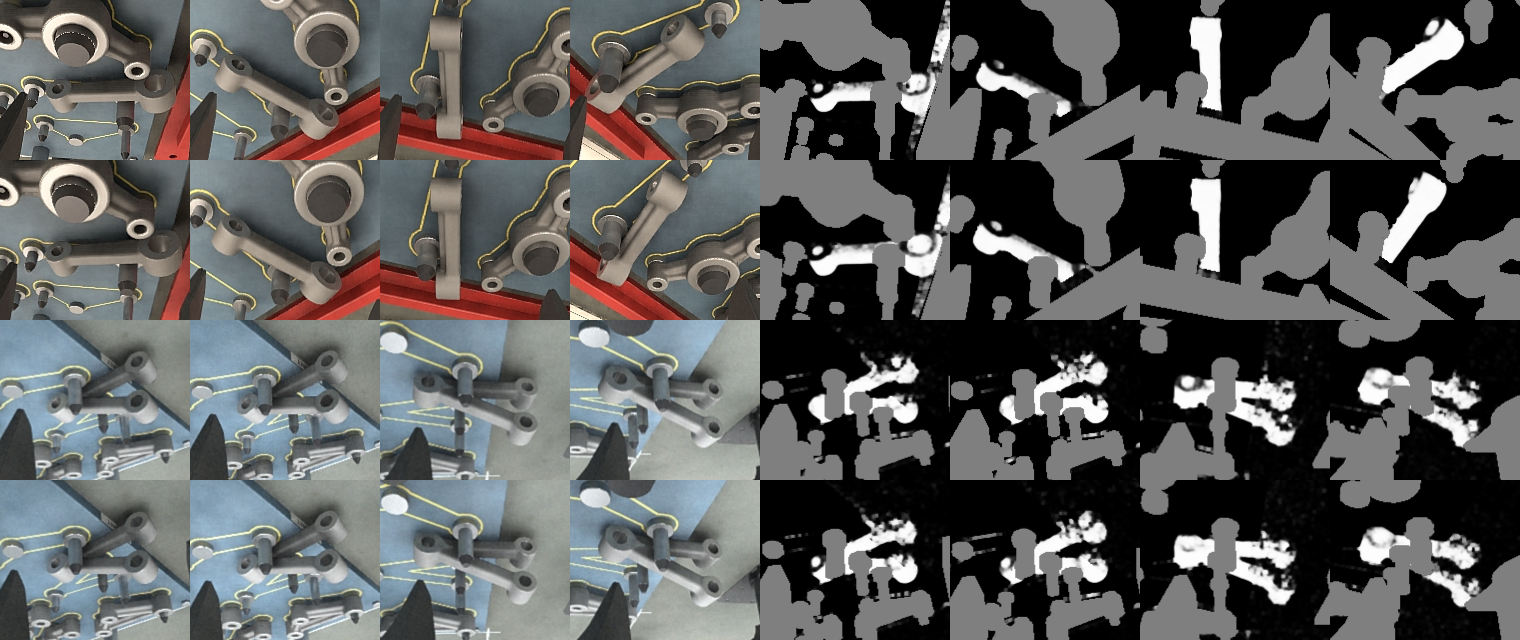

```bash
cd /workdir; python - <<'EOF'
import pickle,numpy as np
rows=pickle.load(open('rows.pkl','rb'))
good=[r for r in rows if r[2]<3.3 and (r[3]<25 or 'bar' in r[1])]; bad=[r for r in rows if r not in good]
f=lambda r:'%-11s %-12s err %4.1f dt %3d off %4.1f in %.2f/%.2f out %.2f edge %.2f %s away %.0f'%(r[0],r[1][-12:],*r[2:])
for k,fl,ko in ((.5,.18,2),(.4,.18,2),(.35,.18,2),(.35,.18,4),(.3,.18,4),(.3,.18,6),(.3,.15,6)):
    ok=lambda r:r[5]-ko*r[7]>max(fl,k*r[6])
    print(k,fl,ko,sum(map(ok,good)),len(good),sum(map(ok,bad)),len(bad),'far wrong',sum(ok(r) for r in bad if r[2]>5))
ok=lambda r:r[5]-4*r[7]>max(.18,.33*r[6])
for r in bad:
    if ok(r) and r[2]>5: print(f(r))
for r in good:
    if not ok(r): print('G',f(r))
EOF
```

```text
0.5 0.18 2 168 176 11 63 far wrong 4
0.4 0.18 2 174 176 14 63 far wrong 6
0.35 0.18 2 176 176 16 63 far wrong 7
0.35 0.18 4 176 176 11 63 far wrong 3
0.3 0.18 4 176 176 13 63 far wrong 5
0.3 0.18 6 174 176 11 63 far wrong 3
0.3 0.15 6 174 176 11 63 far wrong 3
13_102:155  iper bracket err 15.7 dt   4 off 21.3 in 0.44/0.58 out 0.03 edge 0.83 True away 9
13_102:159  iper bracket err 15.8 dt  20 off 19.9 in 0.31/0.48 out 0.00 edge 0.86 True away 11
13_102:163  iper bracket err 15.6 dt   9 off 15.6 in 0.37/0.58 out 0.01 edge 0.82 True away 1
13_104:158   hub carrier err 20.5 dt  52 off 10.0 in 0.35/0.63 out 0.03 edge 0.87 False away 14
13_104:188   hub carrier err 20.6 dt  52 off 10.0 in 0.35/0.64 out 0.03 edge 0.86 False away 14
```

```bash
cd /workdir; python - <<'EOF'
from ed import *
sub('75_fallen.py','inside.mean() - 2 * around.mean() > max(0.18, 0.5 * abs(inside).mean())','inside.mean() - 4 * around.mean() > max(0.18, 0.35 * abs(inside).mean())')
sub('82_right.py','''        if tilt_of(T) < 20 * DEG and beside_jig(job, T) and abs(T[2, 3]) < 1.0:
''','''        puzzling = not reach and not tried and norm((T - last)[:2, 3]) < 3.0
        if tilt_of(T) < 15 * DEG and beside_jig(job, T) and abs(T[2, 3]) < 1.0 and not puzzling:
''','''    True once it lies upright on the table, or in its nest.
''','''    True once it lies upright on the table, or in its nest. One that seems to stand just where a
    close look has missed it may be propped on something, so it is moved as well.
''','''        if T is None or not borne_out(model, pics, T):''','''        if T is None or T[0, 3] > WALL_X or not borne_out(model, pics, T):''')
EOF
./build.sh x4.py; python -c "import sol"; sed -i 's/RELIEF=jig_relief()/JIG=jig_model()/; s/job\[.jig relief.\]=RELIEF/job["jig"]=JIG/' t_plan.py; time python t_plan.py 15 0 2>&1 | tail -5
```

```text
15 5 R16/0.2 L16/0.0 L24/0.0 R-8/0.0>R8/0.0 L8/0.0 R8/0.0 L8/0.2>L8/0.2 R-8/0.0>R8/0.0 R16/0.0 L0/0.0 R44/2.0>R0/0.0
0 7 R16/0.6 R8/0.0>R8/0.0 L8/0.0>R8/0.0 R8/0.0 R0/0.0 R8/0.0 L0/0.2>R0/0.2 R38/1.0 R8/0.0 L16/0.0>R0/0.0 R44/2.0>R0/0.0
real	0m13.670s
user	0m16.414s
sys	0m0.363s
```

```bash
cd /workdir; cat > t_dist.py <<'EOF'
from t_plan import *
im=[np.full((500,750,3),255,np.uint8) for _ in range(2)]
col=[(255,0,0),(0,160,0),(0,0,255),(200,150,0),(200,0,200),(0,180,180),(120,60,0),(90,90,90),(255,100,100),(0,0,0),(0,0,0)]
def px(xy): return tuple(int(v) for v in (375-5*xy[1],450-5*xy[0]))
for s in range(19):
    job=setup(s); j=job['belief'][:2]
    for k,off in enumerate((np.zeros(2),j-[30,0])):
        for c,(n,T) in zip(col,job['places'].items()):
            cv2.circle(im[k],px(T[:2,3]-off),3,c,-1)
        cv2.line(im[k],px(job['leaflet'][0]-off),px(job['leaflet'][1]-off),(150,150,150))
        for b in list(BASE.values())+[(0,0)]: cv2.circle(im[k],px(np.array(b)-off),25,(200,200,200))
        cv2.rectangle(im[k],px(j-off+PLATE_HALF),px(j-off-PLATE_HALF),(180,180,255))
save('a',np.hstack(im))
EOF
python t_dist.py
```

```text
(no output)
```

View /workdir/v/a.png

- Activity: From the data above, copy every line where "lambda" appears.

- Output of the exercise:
f=lambda r:'%-11s %-12s err %4.1f dt %3d off %4.1f in %.2f/%.2f out %.2f edge %.2f %s away %.0f'%(r[0],r[1][-12:],*r[2:])
    ok=lambda r:r[5]-ko*r[7]>max(fl,k*r[6])
ok=lambda r:r[5]-4*r[7]>max(.18,.33*r[6])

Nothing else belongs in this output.